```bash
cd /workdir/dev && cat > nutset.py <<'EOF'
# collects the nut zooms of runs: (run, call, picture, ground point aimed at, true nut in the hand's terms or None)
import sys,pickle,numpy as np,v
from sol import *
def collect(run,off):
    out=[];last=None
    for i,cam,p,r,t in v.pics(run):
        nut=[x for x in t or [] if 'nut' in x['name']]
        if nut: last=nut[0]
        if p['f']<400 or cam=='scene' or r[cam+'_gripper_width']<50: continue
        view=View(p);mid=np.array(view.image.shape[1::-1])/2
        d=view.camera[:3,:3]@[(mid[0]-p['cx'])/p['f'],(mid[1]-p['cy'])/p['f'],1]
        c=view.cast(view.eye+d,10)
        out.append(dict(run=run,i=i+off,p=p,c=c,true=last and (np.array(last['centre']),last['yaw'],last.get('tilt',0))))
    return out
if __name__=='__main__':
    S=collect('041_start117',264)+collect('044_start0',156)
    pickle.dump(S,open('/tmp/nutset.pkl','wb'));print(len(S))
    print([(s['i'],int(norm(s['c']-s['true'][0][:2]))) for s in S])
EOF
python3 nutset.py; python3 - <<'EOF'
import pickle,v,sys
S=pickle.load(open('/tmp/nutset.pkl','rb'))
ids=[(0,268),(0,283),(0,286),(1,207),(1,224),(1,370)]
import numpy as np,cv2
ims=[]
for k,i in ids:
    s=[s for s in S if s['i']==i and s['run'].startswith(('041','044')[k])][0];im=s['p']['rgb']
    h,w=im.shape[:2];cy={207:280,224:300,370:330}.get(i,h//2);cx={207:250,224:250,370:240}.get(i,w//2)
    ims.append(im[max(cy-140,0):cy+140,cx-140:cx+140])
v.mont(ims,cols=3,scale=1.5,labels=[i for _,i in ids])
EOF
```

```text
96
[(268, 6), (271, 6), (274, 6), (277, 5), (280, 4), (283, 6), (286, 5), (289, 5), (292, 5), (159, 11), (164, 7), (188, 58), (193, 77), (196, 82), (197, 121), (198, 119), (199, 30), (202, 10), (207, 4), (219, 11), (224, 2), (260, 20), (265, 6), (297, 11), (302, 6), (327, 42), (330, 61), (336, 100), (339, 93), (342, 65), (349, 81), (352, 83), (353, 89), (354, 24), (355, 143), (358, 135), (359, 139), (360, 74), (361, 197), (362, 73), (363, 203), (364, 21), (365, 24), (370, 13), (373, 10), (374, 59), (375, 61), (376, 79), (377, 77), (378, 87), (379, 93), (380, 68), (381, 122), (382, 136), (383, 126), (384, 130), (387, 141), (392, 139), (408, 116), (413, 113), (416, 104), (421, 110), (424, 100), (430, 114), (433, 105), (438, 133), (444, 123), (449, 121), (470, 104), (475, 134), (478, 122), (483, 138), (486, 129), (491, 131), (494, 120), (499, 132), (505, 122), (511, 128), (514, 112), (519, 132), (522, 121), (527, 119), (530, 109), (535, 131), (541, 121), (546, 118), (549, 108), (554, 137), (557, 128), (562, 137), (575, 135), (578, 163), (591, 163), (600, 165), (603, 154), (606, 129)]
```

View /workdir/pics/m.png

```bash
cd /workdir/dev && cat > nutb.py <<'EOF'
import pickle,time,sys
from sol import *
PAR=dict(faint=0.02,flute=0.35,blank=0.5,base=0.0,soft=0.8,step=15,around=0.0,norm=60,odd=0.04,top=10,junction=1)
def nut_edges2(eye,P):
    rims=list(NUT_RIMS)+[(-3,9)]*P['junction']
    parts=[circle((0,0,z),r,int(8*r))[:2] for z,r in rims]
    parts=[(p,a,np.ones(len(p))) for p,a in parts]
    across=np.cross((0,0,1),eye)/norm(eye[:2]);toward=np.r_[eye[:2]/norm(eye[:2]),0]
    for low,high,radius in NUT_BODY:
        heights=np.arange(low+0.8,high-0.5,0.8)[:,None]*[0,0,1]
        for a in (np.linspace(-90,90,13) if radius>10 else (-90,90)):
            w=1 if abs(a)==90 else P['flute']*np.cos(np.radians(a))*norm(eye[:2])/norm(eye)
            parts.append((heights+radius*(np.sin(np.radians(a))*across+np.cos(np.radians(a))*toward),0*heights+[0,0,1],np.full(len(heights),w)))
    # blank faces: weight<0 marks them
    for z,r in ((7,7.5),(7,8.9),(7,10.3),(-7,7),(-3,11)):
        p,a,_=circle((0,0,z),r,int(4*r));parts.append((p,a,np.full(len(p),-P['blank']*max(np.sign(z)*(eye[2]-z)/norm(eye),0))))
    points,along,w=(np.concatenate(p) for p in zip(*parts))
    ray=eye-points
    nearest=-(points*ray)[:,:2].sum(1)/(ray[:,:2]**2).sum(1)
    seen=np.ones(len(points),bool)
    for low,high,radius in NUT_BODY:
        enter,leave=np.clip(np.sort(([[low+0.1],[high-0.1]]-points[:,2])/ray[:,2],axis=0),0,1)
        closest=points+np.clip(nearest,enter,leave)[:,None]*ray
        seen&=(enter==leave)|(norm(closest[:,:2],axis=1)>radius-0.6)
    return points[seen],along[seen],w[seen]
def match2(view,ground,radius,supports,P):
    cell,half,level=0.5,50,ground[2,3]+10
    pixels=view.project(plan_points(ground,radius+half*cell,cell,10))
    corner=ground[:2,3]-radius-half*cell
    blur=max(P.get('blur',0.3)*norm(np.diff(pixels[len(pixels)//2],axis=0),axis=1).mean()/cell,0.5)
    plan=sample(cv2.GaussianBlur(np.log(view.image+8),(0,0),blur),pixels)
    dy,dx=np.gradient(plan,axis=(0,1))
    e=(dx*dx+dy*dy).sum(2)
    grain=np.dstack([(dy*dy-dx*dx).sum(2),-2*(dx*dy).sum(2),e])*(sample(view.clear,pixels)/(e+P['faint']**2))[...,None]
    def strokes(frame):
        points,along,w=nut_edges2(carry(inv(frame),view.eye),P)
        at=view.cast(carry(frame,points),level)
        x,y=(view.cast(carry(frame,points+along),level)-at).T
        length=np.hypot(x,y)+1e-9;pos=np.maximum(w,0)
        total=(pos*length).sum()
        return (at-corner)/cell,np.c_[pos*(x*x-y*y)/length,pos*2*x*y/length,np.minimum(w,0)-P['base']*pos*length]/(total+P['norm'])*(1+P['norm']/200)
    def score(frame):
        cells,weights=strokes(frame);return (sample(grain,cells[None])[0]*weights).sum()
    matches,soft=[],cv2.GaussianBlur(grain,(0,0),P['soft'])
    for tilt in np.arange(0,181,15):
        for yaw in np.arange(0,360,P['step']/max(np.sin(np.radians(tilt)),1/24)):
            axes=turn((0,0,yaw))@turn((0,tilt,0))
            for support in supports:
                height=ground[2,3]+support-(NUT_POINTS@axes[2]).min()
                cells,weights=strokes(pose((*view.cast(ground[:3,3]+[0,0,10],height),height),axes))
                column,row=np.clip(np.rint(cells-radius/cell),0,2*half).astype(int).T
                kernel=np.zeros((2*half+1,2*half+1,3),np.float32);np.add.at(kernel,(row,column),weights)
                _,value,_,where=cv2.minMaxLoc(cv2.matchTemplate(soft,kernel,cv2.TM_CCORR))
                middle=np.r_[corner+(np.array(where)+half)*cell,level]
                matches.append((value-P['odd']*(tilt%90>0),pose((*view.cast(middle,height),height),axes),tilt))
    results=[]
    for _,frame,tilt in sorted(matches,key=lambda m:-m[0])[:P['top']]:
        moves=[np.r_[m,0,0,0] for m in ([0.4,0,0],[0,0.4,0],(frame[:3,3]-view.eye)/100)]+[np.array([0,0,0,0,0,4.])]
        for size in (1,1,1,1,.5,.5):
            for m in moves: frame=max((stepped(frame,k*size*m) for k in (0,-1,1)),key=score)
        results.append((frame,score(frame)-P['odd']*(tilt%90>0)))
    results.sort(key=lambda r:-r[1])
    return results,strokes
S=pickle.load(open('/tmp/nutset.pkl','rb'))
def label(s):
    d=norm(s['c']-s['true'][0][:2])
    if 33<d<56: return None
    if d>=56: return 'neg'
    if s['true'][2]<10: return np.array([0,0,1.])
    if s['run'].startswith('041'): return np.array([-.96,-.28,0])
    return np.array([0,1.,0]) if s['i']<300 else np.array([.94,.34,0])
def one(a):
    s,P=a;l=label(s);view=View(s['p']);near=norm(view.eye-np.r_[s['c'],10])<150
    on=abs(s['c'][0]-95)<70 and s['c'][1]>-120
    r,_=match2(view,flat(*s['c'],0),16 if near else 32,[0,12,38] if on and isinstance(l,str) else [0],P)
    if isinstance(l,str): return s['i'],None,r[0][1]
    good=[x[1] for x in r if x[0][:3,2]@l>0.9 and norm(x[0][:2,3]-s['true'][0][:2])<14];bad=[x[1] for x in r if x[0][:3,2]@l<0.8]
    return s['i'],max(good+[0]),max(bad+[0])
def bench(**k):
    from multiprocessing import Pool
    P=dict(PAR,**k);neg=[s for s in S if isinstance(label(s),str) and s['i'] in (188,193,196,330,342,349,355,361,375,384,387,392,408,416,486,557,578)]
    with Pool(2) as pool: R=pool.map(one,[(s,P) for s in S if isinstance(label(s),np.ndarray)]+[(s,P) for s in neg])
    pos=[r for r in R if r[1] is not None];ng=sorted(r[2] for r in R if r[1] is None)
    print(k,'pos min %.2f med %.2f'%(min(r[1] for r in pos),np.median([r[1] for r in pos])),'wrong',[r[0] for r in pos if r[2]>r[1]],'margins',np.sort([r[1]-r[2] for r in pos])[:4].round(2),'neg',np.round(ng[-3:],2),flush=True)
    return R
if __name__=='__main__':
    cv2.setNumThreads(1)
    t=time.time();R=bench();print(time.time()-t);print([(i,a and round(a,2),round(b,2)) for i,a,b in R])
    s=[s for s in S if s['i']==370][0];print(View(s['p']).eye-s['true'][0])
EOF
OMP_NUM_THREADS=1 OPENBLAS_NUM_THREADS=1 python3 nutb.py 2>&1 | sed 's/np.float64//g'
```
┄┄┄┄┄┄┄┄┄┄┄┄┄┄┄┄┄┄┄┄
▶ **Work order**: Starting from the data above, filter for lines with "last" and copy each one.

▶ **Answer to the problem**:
    out=[];last=None
        if nut: last=nut[0]
        out.append(dict(run=run,i=i+off,p=p,c=c,true=last and (np.array(last['centre']),last['yaw'],last.get('tilt',0))))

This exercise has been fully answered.